I do think that "instrumental rationality" is not a particularly natural cluster and kind of only makes sense if you define it in contrast to epistemic rationality. Like, presumably everything that has some claim to usefulness is in some sense part of instrumental rationality. Learning math, could be instrumental rationality since it might help you get a job, working out, could be instrumental rationality since you might live lonegr, organizing meetups, could be instrumental rationality since it might help you make friends and win more that way, etc.

My current sense of what I want out of the system is for the "Rationality" core tag to be mostly epistemic rationality flavored, but to also include a bunch of stuff about motivation and kind of being an embedded human that is kind of a messy cludge of stuff where you just don't have a really nice map-and-territory divide. And for most instrumental rationality content to go into the more specific categories that they belong to, like "Practical" for stuff that is immediately practically useful, "World Optimization" for stuff that is at a higher level about optimizing the world, and "World Modeling" for object-level insights that are important for acting in the world. My sense is that those other categories cover most of what I consider "instrumental rationality" and that on average those categories should take precedence over the rationality category, which should be more narrowly about cognitive algorithms.

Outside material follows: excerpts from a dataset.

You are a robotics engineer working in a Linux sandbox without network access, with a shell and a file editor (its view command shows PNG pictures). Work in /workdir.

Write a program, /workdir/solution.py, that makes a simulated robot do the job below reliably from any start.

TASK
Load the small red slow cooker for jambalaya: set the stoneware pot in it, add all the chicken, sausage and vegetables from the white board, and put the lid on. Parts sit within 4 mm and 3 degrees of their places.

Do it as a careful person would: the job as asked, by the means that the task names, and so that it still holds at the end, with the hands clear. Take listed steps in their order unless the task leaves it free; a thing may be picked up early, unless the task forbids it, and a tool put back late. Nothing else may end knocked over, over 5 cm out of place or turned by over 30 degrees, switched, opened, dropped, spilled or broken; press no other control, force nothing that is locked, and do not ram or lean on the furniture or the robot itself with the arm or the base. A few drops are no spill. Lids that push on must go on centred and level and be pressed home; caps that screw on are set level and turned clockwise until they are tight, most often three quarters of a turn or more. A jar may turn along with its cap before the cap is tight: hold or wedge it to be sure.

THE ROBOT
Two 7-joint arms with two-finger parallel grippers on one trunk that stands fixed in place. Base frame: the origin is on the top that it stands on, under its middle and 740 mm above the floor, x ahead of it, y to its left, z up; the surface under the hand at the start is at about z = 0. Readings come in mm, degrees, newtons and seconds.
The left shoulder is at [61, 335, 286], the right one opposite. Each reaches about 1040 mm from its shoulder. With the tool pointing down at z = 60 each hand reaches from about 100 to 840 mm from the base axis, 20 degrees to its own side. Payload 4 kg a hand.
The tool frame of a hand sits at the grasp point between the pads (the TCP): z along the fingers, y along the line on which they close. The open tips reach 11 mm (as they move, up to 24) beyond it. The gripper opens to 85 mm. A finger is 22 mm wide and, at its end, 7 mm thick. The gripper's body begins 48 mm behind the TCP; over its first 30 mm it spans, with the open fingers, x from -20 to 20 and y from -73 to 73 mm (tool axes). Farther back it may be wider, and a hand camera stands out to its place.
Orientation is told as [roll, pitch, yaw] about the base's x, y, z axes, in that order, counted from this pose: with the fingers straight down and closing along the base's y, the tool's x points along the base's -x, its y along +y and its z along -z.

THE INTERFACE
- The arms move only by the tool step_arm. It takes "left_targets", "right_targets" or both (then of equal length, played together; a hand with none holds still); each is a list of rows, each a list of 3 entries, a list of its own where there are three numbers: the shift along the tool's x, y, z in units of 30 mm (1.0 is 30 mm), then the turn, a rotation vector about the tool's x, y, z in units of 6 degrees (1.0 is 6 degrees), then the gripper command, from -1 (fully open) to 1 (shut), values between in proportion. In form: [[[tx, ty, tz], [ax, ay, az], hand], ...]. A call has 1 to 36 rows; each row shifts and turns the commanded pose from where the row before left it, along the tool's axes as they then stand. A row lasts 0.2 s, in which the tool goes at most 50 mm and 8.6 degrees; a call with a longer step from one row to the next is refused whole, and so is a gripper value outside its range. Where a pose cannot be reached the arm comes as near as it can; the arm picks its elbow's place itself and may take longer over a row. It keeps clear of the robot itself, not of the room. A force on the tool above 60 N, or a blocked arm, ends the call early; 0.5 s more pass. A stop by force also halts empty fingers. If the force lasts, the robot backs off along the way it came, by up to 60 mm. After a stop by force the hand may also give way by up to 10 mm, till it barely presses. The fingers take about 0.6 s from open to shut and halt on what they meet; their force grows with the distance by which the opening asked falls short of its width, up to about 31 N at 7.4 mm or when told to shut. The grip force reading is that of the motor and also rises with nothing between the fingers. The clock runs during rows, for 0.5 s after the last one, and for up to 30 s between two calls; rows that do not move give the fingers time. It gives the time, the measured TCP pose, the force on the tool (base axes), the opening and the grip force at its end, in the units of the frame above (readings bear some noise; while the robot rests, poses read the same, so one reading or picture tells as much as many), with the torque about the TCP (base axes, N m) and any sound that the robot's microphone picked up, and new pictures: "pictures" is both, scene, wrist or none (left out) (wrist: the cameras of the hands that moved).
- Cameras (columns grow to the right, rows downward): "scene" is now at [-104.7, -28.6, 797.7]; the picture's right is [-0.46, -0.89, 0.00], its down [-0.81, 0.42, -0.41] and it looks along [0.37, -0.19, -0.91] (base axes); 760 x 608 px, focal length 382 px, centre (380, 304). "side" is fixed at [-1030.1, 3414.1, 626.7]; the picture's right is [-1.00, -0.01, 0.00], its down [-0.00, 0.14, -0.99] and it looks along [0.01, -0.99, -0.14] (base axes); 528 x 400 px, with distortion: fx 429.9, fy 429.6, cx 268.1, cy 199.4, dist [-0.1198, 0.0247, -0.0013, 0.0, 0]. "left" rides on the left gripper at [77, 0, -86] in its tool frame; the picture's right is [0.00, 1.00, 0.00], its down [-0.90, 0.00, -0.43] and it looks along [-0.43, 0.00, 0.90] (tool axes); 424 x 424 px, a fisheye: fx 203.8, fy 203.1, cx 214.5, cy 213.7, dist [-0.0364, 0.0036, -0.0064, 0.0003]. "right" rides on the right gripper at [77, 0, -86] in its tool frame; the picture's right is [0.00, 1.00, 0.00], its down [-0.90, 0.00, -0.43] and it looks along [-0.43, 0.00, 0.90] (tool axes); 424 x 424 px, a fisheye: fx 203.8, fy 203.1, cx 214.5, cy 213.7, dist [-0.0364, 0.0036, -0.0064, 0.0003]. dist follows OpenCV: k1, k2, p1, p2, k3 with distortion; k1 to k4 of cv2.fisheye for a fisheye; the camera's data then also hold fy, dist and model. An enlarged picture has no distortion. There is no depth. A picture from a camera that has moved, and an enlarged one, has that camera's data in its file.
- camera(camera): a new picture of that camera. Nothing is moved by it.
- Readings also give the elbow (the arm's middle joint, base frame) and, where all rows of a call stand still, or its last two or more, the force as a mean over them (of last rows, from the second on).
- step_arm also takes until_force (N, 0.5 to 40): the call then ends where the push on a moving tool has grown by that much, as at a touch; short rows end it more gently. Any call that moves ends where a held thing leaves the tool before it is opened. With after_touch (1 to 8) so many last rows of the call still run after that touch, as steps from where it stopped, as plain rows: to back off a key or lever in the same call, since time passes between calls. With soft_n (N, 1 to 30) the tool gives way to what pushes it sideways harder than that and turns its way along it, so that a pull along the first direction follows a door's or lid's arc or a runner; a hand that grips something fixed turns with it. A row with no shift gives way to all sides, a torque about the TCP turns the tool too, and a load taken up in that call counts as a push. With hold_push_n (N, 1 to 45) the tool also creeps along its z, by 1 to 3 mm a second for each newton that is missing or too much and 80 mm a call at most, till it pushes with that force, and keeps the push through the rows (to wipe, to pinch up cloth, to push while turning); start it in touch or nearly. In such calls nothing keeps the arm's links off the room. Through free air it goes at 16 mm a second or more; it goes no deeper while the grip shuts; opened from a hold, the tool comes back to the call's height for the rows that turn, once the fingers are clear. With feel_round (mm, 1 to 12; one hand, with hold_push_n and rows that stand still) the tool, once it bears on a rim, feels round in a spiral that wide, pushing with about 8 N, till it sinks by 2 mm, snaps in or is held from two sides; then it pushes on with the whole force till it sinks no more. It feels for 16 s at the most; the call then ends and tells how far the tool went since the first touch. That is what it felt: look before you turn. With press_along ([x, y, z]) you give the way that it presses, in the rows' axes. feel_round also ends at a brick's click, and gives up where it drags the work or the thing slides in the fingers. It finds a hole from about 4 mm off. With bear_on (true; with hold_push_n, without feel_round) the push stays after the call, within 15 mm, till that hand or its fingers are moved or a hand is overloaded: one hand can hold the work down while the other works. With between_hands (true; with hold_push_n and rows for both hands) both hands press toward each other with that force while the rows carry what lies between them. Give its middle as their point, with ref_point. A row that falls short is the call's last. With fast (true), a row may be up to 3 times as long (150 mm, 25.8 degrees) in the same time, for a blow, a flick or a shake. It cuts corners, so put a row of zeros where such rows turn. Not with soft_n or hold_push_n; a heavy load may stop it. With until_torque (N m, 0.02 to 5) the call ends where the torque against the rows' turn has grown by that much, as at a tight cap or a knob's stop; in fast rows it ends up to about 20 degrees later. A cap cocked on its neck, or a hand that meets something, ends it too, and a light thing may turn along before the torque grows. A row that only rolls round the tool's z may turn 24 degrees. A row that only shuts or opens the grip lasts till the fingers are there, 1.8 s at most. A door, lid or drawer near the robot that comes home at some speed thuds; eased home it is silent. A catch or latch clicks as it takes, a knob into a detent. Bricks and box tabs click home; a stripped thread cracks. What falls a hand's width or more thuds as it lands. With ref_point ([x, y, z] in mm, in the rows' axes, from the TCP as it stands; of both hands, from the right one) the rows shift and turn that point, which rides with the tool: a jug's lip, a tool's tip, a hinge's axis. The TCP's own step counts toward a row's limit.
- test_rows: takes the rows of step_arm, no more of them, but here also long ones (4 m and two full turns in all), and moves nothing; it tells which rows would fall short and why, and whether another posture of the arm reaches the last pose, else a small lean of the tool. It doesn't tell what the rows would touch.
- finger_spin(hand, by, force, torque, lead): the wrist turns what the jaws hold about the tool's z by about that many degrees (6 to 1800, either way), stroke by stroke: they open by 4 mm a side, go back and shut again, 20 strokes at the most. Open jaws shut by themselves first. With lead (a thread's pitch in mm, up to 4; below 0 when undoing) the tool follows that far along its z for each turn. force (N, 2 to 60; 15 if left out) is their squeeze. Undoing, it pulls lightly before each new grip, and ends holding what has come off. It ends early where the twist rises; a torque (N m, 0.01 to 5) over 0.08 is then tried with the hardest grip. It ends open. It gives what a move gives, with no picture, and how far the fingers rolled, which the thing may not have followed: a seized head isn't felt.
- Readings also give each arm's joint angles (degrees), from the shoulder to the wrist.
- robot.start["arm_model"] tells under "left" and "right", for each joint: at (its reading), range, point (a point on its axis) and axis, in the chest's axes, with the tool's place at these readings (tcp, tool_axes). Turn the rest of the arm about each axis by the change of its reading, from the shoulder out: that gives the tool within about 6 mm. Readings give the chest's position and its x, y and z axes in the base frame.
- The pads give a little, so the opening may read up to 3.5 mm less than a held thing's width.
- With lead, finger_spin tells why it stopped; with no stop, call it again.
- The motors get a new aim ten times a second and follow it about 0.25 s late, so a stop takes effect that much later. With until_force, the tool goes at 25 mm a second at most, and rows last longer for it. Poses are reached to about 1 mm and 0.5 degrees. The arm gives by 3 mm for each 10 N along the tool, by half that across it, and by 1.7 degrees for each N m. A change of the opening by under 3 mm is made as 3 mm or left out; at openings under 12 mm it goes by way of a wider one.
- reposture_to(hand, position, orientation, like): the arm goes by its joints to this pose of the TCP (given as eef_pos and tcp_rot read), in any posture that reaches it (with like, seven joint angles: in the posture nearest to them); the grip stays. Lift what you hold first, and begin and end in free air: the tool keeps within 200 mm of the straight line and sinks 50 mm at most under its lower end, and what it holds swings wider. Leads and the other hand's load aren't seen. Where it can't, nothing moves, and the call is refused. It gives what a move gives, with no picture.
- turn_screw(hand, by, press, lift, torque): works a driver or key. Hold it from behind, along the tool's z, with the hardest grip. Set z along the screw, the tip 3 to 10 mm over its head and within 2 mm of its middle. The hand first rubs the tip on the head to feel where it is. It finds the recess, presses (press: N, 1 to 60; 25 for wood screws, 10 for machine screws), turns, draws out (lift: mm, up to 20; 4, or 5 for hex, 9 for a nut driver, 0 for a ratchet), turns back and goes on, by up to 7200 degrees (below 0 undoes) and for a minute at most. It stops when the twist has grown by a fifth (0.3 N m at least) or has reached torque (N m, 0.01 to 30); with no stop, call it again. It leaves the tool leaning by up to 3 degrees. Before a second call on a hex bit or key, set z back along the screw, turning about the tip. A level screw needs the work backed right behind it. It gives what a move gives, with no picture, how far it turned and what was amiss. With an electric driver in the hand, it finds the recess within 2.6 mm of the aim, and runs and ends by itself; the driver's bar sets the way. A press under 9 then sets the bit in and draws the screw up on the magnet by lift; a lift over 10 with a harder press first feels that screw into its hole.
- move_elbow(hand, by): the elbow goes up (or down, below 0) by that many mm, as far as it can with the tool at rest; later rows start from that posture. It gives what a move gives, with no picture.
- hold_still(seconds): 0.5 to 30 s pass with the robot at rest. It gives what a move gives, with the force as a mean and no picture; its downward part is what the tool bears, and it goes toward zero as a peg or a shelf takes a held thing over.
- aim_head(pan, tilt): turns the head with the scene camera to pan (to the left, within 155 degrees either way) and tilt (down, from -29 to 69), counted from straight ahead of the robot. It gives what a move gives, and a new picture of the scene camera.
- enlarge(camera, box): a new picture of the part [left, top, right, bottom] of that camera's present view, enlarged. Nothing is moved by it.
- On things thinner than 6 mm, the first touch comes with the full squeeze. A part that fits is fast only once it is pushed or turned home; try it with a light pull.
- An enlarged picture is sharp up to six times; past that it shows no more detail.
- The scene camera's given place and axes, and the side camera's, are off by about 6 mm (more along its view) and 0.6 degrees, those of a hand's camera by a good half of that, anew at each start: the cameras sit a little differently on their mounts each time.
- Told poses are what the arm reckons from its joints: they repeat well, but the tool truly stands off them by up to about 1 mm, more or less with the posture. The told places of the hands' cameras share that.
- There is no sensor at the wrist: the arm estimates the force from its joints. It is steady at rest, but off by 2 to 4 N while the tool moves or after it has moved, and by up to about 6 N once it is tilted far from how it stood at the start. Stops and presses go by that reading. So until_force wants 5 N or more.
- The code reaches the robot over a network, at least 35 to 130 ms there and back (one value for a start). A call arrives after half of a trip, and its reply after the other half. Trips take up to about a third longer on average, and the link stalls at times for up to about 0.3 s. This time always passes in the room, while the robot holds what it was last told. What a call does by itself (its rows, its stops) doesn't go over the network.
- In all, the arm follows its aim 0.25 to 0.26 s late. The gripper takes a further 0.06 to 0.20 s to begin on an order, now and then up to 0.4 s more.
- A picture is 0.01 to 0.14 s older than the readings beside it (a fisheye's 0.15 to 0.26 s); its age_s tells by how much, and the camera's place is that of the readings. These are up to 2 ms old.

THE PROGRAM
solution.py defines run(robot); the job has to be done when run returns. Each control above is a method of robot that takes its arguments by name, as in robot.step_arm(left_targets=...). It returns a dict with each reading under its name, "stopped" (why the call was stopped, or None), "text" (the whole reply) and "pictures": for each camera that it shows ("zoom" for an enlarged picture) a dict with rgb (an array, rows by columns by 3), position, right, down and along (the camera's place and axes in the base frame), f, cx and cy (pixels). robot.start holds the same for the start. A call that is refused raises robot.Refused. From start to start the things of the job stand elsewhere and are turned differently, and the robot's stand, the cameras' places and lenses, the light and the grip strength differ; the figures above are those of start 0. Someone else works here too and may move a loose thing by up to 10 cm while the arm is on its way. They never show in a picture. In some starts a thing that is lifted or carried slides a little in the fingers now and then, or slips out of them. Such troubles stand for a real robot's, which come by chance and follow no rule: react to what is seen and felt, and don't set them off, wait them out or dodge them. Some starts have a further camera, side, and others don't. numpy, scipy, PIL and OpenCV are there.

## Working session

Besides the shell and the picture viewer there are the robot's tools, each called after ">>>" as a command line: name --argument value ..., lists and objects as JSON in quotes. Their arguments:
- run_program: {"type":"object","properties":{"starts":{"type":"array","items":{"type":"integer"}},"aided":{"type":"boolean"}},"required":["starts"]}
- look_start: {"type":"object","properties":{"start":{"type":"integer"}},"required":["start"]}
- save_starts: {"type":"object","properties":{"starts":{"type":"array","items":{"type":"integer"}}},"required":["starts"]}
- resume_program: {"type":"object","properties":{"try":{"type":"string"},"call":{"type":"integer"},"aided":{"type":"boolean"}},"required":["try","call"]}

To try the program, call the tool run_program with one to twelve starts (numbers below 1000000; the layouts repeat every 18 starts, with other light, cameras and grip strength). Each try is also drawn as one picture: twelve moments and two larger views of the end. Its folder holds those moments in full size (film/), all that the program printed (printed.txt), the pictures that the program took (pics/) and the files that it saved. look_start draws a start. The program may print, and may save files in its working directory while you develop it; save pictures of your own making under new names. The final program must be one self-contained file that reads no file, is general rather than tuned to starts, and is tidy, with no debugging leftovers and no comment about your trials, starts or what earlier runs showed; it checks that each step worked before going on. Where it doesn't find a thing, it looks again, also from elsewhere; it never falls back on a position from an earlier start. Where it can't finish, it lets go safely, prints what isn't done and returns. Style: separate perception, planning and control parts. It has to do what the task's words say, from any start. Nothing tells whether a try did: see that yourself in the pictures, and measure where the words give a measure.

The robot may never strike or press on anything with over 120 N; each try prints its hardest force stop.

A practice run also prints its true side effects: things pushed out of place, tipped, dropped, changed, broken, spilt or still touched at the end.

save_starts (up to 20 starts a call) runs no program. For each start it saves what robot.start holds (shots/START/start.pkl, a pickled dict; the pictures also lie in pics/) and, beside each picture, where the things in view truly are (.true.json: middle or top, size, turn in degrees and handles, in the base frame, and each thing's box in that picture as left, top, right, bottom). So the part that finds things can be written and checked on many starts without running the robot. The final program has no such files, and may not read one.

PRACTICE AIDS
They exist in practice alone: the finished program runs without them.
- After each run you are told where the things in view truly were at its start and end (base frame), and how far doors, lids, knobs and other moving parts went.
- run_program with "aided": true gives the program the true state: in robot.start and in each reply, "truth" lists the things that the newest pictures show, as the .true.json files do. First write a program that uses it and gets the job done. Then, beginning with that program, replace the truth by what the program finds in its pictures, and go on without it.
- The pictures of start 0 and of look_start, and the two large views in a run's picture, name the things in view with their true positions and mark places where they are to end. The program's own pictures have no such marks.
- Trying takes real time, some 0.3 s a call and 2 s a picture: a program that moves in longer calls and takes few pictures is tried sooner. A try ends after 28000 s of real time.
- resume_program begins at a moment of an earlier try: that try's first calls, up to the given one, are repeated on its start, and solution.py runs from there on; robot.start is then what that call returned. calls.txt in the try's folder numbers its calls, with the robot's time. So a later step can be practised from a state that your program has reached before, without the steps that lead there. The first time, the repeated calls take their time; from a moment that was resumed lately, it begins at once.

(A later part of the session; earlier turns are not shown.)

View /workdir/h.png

That said, having a non-core tag that tries to be something more pure and is about really just the slice of rationality that has nothing to do with motivations and goals and is more about abstract truth-seeking algorithms, could be a valuable addition. The main hesitation I have about that is that I am generally hesitant to create tags that will have many hundreds of posts in them, since it's hard to actually make sure that that tag gets updated whenever new posts come out, which makes it harder to use it for the purpose of frontpage filtering (i.e. imagine the world where we have 50 tags that all apply to a substantial fraction of posts, in that case I have to check for every new post whether it belongs to any of those 50 tags, which is a really expensive operation. Right now we only make sure that we make sure the core tags have full coverage of new posts, to make sure that you can reliably use those to filter your experience)

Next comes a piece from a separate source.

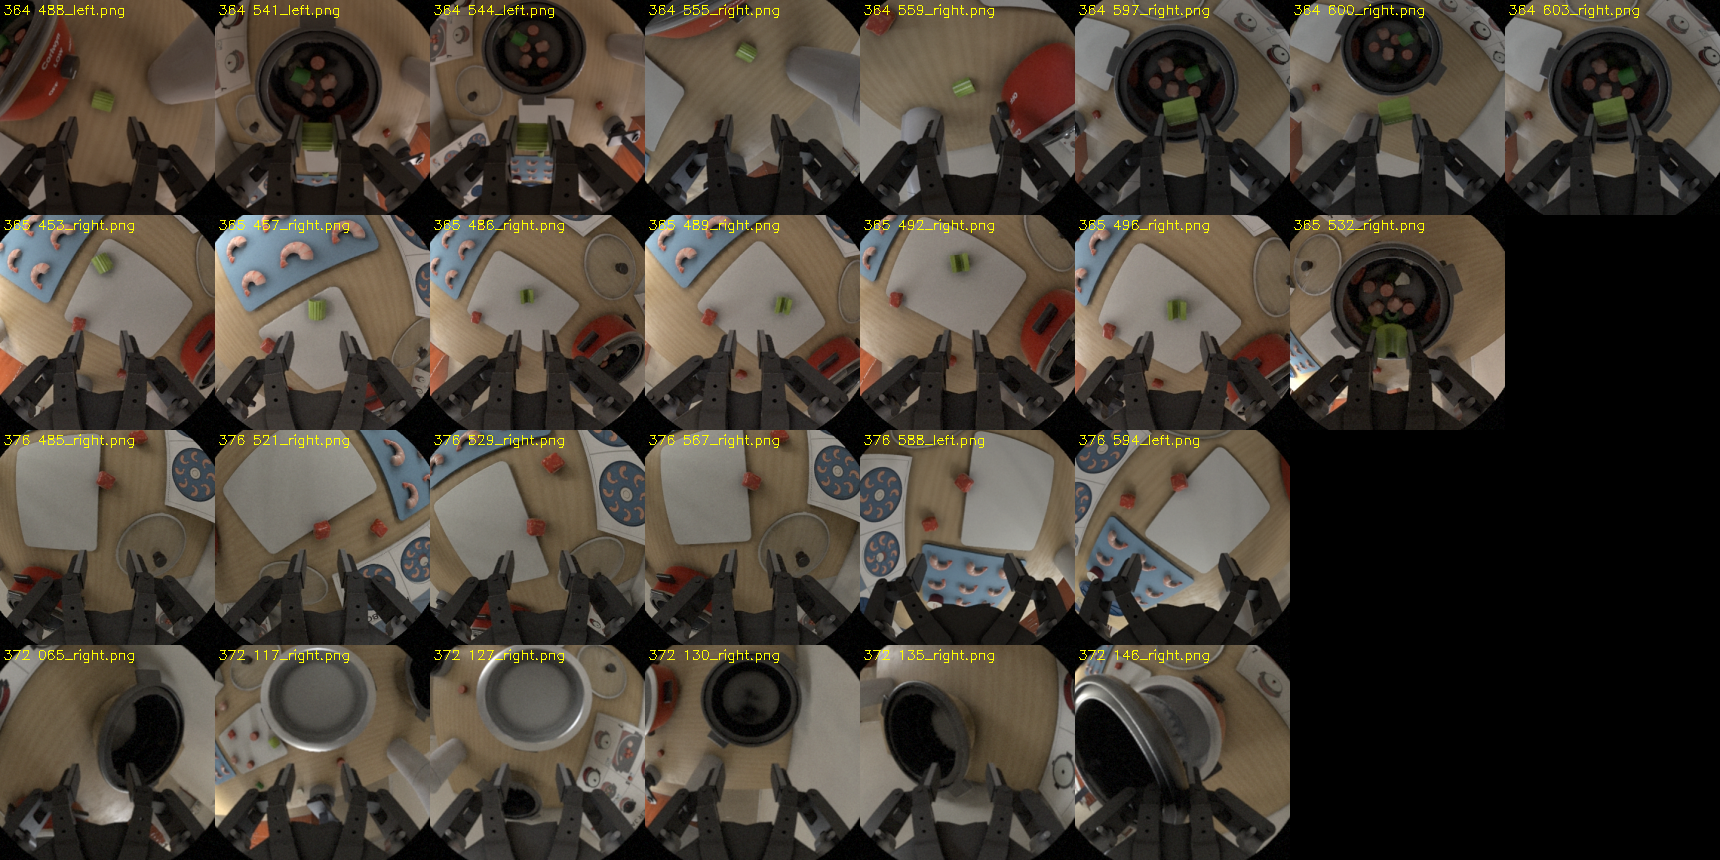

Looking at things a bit more, maybe practical vs rationality is supposed to cover what I want instrumental rationality vs epistemic rationality to cover? But if so I don't find those descriptions very intuitive and don't expect people to apply them correctly.

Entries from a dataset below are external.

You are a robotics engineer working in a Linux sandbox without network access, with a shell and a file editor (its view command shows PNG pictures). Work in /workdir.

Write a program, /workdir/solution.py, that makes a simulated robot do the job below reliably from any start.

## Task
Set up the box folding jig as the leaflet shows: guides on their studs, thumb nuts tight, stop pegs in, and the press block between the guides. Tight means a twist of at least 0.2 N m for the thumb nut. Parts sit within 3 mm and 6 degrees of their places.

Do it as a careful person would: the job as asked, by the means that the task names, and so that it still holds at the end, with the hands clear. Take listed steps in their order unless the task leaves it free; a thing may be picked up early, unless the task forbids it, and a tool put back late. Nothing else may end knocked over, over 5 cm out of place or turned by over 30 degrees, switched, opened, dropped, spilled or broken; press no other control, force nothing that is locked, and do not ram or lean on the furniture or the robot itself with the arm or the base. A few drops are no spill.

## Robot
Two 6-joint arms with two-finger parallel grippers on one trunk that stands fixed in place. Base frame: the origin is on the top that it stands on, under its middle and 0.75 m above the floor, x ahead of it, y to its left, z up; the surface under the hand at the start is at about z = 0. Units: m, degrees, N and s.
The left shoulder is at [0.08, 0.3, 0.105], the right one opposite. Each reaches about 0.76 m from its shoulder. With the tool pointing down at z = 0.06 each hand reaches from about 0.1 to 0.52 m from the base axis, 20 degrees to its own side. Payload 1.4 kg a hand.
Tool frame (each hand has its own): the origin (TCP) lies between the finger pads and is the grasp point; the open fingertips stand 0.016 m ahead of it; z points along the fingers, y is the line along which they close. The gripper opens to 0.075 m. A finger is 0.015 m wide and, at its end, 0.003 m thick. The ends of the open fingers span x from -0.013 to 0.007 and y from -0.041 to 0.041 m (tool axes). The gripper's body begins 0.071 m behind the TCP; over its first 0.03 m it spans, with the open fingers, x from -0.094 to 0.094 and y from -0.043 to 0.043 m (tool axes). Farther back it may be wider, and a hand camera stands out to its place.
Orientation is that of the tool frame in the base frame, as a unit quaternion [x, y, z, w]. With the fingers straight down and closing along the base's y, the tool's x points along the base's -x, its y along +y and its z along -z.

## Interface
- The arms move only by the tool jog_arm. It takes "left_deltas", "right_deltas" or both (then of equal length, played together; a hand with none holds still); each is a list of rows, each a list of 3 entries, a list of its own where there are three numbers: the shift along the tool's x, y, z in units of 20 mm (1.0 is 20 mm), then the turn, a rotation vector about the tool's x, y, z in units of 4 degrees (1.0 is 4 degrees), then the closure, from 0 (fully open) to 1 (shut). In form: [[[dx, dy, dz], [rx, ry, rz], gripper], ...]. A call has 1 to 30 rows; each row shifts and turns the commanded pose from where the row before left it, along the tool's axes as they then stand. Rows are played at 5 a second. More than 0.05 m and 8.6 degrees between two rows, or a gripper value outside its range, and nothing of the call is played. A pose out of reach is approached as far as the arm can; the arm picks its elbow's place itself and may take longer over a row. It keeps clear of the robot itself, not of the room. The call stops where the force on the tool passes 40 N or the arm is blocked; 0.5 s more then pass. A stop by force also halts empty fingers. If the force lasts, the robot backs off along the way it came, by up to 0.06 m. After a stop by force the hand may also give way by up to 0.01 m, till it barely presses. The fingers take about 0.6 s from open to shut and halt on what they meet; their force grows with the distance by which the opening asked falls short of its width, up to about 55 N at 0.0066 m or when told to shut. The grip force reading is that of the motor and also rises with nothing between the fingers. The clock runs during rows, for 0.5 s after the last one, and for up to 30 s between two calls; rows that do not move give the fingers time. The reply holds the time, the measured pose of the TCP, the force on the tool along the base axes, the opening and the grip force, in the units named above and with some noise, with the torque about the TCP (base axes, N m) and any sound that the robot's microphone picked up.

I think the combination of the Rationality and Practical tags gets pretty close to what you want, but to get all the way there you also would add the Motivations tag. Ie

Epistemic Rationality = Rationality & !Practical & !Motivations
Instrumental Rationality = Practical | Motivations

I think the real reason we didn't make Epistemic & Instrumental core tags was because when we tried tagging sample posts, too large a fraction of posts hit corner cases and failed to be well classified by the distinction.

What's the idea behind "motivations"? I don't understand what your proposal is.